So sorry, Mr. Jones.
Hey, man.
Welcome to number 5-0-0.
This is awesome.
First of all, out of the gate,
let me thank all you guys who are out there listening,
all you pavement pounders,
new listeners, medium-range listeners,
part-time listeners,
people that have heard every episode from the beginning.
Thank you, thank you, thank you for being part of this.
And it is such a blast for me to do this show.
Such a blast to get your feedback.
As a matter of fact, next show, number 501,
we're going to get into the listener mailbag,
and I'm going to be reading a bunch of your letters.
But it's been a great ride, man.
A lot of nutty characters, a lot of stories.
A lot of opinions, a lot of thoughts, a lot of who knows what else.
And we're just going to keep it coming, man.
I don't know if we'll do another 500.
I can only hope and pray we do.
Will I be alive that long?
Who knows?
I certainly hope so I hope I do another like 5,500.
Now I'm getting greedy and selfish.
But thanks for being here.
Please tell your friends.
I hope that more and more people get on the Harland Highway and enjoy
because it is a fun, fun bag of carnival treats to do this.
And hold on.
I got a message indicator on my phone here.
Yeah, I know I shut my phone.
off when I'm recording, Roger, but
when I get messages, I want
to hear them. Did you mind if I
play my own phone messages for
two seconds? And then
we'll get back to the show? Thank you.
Wow. Let me listen to my
phone message here. Hi, this
is Harland. I'm not
available right now, so
please leave me a message, and I will
get right back to you. Thanks.
Hello. Hello.
Oh, Holland, it's your aunt Ruthie calling Angel.
How are you? Listen, Holland.
I'm calling from Rochester.
I think you're over in the city of Angels in Los Angeles.
Listen, darling.
Your Aunt Ruthie's driving around.
I think I've got a flat tire.
I can't, but I'm hearing a flopping noise,
and I'm trying to get down to the pharmacy to pick up some cream.
My psoriasis is acting up.
My skin's drier than a popcorn fire.
It's all dry and pasty, and I'm a little nervous.
The tire's flopping.
I can see sparks coming out of the side view mirror, Holland.
I'm so nervous, but I'm just going to keep driving because my theory is,
and this is something your Uncle Harry always taught me.
If something's moving, let it move.
If something's rolling, just let it roll.
And I think I smell, oh my God, it smells like burn rubber over here all around me.

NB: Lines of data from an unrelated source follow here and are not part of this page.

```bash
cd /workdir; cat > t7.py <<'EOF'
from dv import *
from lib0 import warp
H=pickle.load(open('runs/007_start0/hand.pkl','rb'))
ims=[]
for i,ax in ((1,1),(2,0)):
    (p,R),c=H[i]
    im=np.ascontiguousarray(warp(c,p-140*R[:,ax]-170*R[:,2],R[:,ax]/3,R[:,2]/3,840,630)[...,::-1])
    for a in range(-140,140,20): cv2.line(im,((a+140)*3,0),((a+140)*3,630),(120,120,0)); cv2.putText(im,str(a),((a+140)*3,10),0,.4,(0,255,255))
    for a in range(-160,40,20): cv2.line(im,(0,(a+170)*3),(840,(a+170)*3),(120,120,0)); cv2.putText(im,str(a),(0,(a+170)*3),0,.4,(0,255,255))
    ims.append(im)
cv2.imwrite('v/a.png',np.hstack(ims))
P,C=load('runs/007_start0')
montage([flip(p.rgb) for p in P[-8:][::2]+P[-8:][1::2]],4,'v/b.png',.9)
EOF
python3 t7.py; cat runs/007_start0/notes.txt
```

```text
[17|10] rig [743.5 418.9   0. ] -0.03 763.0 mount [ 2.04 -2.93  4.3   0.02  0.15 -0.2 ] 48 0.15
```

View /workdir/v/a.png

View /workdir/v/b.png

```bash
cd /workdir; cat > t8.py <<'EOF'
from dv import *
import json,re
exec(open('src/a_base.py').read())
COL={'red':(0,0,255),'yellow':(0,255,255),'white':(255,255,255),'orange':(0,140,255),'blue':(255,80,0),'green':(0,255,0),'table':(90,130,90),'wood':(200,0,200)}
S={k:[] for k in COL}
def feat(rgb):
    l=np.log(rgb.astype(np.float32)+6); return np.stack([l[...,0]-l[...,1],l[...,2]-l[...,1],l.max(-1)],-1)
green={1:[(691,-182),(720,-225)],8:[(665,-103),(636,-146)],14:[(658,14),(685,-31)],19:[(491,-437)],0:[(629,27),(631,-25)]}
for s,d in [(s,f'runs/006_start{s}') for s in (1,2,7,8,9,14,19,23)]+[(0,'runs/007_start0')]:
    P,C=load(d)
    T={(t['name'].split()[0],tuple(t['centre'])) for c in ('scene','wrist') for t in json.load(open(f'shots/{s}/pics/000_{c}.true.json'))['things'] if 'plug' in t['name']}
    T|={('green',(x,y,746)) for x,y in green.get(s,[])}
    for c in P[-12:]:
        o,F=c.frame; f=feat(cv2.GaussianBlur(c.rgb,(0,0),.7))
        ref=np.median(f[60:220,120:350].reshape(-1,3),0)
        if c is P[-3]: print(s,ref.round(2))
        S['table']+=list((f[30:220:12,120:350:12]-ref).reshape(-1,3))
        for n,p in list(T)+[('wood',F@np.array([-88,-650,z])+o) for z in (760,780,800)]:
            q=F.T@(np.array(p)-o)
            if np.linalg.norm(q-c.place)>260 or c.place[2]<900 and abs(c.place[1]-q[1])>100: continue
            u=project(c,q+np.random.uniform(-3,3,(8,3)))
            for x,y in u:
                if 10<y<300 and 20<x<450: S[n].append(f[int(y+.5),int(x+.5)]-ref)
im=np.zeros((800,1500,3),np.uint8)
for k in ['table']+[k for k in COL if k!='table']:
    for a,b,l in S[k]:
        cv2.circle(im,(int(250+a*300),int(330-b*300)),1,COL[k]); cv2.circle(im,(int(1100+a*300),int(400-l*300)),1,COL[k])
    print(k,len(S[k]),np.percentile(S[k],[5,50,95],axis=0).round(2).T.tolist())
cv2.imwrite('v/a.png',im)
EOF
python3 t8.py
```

There's smoke coming off the, but I don't care with this smoke.
I don't care with there sparks and there's burnt rubber holland.
Your uncle Harry, my beloved Harry, he always told me, just keep it rolling, baby.
That's it.
Okay, okay, now someone's honking at me, okay?
Hello, I'm an old lady here, okay?
I'm driving to the supermarket to get some goddamn psorias cream.
I'd appreciate you not blasting your horn at me.
Did you hear that, Holland?
I'm a little nervous.
I know I shouldn't be talking on my cellular.
I know.
It's against the law.
So what, sue me, for Christ's sakes.
I'm an old lady.
But my skin is so dry, Holland.
It's so dry.
It's like, have you ever seen the ass end of a dirty elephant?
You ever seen those ass-end elephants walking around all over Africa
with the big fat, wrinkled asses crushing up all the goddamn grass?
and stepping on their heads of little baby gazelles hiding in the grasses and whatnot.
Shit in the size of a fucking log cabin up in the woods.
I mean, for Christ's sakes, my skin.
Holland is so dry.
And my face is breaking out.
I've got a red rash all around my eyes.
And, oh, Christ, there goes some more smoke coming off the end of my car.
I can't believe it.
Oh, okay, now somebody's honking at me again, Holland.
You're going to honk at me.
Okay, you know what?
I'm trying to drive.
I'm going to flat tire you.
Okay.
Okay, I don't need you with your fucked up teeth and your greasy hair.
Why don't you get your eyes adjusted, huh?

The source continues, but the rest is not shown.